Р. Для военных поставщиков — да. Но для миллионов солдат в окопах — бизнес не такой уж большой…
Г. Цинично, но, по сути, верно.
Р. Повторю свой вопрос: кто еще в Англии хочет этой войны?
Г. Хм…
Р. Почему я это спрашиваю? Потому что имел честь читать строки, которые один из дипломатов Вашего Величества запишет в свой дневник.
Г. Запишет?
Р. Да. На будущей неделе. Что-то в том роде, что, увы, сейчас повсюду в Европе гаснут огни, и, возможно, мы долго не увидим их снова зажженными…
Г. Вот как…
Р. В смысле: тому, что было сутью Европы, теперь кирдык.
Г. Кирдык? Ха… И что еще напишет мой добрый Эдвард?
Р. Через десять с лишним лет он изволит заметить, что Англия очутилась в этой дурацкой войне, сама не ведая как, находясь в странном, бессознательном, сомнамбулическом состоянии.
Г. Хи-хи. Знал бы бравый Эдвард, что он еще и дневник свой не успеет завести, а я уже буду знать, что в нем написано…
Р. Например, что Англия сама не хотела… Вернее, не хочет по-настоящему этой войны. Ни теперь, ни тем более потом.

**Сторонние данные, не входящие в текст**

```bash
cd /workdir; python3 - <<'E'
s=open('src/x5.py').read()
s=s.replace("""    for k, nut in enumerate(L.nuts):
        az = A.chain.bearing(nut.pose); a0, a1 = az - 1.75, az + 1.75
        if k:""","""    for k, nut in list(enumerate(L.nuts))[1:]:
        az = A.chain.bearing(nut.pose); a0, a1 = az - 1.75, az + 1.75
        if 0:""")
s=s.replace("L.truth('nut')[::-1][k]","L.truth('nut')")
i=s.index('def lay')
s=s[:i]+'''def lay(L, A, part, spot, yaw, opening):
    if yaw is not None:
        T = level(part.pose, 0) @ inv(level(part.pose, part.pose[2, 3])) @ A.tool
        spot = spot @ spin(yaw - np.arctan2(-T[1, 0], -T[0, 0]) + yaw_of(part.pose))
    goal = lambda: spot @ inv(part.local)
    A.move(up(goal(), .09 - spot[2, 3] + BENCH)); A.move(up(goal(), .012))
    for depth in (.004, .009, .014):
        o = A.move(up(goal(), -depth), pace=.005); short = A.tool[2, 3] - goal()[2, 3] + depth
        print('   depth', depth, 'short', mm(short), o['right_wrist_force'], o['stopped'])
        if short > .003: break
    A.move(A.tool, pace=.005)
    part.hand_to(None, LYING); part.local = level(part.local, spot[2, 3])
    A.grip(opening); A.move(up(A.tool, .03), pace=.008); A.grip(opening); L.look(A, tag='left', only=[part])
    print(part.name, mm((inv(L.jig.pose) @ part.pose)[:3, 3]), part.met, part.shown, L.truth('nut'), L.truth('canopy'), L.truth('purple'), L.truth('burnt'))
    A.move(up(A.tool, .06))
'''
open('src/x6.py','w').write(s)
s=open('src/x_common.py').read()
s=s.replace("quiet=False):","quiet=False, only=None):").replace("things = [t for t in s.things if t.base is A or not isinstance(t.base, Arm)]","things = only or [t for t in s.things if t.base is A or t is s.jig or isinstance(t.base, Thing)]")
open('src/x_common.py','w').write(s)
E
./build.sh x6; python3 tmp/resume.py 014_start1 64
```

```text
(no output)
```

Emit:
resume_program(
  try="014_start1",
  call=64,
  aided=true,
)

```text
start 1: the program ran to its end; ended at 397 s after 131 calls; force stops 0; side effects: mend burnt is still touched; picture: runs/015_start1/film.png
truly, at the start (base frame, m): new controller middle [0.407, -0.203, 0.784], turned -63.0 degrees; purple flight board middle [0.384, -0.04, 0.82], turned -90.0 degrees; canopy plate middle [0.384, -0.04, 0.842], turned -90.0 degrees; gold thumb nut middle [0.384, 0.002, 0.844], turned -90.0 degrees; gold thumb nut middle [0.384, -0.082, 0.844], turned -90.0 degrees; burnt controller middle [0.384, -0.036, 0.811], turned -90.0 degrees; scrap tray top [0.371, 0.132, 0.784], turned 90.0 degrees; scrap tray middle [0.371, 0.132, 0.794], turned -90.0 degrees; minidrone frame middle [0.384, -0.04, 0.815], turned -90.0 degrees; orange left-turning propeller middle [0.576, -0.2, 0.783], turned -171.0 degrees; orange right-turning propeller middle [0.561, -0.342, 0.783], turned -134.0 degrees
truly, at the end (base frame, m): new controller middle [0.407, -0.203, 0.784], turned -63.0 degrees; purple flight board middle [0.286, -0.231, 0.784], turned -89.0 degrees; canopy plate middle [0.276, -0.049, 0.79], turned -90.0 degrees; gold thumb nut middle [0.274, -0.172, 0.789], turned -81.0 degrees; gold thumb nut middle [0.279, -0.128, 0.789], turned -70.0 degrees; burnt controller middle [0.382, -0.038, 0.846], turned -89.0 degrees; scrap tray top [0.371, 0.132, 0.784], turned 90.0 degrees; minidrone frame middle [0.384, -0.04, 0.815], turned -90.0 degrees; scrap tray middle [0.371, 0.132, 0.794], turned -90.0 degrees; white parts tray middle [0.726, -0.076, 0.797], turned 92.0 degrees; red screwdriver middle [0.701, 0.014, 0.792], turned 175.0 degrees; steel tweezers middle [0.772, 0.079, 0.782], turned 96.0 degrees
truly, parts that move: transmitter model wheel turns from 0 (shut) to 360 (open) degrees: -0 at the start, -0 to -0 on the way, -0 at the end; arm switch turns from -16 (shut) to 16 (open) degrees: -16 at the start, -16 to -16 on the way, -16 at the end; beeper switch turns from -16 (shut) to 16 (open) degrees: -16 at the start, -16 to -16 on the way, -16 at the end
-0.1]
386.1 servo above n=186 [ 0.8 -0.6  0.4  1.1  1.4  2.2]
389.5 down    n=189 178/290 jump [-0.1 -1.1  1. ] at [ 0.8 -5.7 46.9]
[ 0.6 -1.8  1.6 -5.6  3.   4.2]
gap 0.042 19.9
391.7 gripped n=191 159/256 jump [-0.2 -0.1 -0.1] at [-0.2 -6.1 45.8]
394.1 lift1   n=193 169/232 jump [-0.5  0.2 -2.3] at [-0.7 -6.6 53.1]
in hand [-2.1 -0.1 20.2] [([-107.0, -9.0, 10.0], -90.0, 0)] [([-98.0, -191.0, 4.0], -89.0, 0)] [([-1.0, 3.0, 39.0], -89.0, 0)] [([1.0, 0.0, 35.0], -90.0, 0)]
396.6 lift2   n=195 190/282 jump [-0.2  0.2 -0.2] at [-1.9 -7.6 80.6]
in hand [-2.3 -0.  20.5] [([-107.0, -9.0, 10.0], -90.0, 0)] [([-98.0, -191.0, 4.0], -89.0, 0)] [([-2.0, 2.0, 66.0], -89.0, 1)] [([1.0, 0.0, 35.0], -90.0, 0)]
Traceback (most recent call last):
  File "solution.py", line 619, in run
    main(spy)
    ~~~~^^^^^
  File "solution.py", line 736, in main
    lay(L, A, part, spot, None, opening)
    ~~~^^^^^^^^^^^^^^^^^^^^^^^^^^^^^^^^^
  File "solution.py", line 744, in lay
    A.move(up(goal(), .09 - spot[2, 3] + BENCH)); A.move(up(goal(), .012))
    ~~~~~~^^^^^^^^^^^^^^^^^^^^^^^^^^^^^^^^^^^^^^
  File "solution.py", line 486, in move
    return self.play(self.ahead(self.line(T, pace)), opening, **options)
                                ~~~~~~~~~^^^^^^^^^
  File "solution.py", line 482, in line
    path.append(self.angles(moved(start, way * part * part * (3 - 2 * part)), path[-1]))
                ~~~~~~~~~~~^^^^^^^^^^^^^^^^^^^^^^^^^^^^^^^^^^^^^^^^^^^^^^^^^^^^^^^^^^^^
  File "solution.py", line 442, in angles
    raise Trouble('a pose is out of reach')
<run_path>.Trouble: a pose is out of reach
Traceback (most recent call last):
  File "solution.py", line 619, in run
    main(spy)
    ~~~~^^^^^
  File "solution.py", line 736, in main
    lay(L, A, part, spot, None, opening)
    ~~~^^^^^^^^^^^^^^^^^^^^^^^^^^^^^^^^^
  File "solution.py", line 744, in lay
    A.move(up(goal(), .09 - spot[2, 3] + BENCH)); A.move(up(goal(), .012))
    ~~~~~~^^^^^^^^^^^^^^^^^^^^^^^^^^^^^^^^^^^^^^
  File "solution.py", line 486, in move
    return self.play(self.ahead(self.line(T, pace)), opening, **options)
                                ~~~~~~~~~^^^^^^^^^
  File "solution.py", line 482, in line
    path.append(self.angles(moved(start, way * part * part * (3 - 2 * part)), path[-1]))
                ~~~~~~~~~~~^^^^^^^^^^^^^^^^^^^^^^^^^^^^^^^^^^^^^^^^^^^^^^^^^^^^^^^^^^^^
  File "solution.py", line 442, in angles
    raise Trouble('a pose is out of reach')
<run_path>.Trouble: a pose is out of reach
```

Г. О нет, конечно, не хочет. Это все французы, это они изо всех сил стараются нас втянуть. У них-то есть мотив: они хотят насолить немцам. Сумасшедшие и те и другие. Мечтают поквитаться друг с другом. Реванш им нужен. Это очень мощный мотив, если хотите знать мое мнение. Все они, кхм, не в себе.
Р. Ваше Величество, у нас еще четыре дня. За это время мудрость должна одержать верх над безумной, самоубийственной жаждой реванша, над черным цунами сердца, над кровавым карнавалом и пляской смерти.
Г. Четыре дня?
Р. Сто часов примерно.
Г. Мало, очень мало.
Р. Но это все-таки сто часов. Больше, чем полчаса или полминуты. Когда речь идет о ста миллионах человеческих жизней…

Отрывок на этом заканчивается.